Book Synopsis When Plague Strikes by : James Cross Giblin
Download or read book When Plague Strikes written by James Cross Giblin and published by Harper Collins. This book was released on 1997-04-11 with total page 228 pages. Available in PDF, EPUB and Kindle. Book excerpt: Compassionate and arresting, this exploration of three major diseases that have changed the course of history—the bubonic plague, smallpox, and AIDS—chronicles their fearsome death toll, their lasting social, economic, and political implications, and how medical knowledge and treatments have advanced as a result of the crises they have occasioned. "A book that would serve well for reports, but it is also a fascinating read."—SLJ. Best Books of 1995 (SLJ) Notable Children's Trade Books in Social Studies 1996 (NCSS/CBC) 1995 Young Adult Editors’ Choices (BL) 1995 Top of the List Non Fiction (BL) 1996 Best Books for Young Adults (ALA) Notable Children’s Books of 1996 (ALA)

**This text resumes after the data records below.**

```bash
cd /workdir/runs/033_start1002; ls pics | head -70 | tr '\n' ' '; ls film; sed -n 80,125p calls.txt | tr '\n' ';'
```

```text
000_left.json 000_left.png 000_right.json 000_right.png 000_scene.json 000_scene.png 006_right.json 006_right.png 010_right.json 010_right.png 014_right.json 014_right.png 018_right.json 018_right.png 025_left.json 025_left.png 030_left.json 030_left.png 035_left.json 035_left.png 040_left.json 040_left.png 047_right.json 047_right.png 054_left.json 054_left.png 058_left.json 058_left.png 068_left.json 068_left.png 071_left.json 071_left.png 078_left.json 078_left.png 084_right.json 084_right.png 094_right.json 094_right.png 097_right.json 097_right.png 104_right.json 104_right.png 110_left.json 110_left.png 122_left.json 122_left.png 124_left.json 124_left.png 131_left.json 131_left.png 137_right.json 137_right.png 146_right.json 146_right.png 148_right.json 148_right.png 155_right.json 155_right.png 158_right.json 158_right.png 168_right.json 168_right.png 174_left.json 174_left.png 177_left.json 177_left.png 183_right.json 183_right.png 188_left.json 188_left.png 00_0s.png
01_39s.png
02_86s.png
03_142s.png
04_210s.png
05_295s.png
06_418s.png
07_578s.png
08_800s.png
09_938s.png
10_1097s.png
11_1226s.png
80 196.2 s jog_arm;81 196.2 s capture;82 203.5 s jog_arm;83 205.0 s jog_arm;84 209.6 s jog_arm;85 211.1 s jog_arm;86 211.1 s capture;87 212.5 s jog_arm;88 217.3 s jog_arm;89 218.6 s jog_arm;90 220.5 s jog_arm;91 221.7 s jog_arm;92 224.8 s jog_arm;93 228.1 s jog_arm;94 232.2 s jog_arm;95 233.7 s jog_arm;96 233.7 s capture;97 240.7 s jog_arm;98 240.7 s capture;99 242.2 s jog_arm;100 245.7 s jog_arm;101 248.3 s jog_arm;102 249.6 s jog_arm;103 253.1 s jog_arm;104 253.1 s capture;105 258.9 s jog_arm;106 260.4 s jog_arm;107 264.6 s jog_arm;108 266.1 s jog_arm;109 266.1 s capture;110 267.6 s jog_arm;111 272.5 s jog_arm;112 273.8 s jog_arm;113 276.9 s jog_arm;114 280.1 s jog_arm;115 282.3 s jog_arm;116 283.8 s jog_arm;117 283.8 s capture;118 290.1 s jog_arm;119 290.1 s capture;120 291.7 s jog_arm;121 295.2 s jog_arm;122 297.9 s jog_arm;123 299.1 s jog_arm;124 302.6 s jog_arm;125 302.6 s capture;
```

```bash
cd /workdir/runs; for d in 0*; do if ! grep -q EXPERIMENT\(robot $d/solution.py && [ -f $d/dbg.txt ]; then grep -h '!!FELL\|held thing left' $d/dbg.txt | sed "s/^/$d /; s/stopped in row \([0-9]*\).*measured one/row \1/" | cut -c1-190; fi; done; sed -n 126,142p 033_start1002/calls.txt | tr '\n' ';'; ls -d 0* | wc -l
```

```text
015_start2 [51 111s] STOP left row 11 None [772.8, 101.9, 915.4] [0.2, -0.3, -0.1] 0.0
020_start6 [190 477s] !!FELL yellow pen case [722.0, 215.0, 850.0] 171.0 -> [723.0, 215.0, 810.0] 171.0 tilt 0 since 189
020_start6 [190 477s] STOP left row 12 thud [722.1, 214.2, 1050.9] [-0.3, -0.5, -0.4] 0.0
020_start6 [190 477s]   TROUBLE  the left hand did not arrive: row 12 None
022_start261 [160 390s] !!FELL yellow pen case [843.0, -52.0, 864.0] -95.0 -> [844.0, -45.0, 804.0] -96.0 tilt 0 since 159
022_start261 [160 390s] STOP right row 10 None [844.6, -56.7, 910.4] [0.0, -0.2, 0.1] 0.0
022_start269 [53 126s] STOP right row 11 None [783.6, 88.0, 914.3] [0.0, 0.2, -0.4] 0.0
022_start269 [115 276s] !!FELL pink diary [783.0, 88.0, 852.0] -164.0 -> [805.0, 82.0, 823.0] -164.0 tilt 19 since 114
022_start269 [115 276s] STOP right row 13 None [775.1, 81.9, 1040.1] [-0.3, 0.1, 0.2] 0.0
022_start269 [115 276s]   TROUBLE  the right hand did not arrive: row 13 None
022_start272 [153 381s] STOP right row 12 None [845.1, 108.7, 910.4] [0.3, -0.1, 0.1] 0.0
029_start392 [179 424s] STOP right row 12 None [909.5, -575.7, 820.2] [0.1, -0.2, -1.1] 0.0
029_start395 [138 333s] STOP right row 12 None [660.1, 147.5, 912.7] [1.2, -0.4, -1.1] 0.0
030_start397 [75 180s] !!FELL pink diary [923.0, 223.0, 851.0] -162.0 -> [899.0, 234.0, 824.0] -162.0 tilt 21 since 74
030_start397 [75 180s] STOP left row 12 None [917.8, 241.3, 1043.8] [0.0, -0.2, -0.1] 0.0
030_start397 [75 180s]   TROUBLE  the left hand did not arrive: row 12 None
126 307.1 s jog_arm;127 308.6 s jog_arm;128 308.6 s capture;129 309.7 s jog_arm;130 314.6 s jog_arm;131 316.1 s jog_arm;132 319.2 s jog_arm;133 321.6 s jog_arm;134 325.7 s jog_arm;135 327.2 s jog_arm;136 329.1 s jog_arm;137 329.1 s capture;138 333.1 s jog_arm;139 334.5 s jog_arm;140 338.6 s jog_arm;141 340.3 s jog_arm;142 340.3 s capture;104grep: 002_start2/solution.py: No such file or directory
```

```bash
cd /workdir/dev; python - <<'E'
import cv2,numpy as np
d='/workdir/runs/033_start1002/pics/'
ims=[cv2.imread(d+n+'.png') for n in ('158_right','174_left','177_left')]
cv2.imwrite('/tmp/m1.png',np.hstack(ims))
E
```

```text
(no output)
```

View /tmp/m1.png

Download or read book Plague and Pox written by John Townsend and published by Badger Publishing. This book was released on 2014-03-02 with total page 32 pages. Available in PDF, EPUB and Kindle. Book excerpt: History is full of scary diseases that spread fast and killed millions. Everyone dreaded 'the plague' and 'the pox'. So what were they really like? Could they ever return? Whether your reluctant readers want to know about famous historical events, comic heroes, deadly plagues and animals, the wonders of space or mountain exploration, there is something in this set to cater for them! With a reading age of 8-8.5, and full of features to make reading more inviting for reluctant or struggling readers, these books are perfect to ignite an interest for a new subject, whilst simultaneously developing a sense of achievement and progress in the act of reading.
Book Synopsis The History of the Small Pox by : James Carrick Moore
Download or read book The History of the Small Pox written by James Carrick Moore and published by . This book was released on 1815 with total page 338 pages. Available in PDF, EPUB and Kindle. Book excerpt: Moore follows the history of the disease from its first recorded appearance in Asia and Africa to Arabia and finally to Europe and America. he then provides a history of treatment, including three chapters on the discovery and reception of inoculation. Moore was an early advocate of vaccination, and this book is dedicated to Edward Jenner. In 1810 Moore was appointed director of the National Vaccine Establishment.
Download or read book Jenny Pox written by J. L. Bryan and published by JL Bryan. This book was released on 2010-07-24 with total page 389 pages. Available in PDF, EPUB and Kindle. Book excerpt: Jenny has a secret: her touch spreads a deadly supernatural plague. She devotes her life to avoiding contact with people, until her senior year of high school, when she meets the one boy she can touch, and she falls in love. But there's a problem--he's under the spell of his devious girlfriend Ashleigh, who secretly wields the most dangerous power of all. Now Jenny must learn to use the "Jenny pox" she's struggled to hide, or be destroyed by Ashleigh's ruthless plans.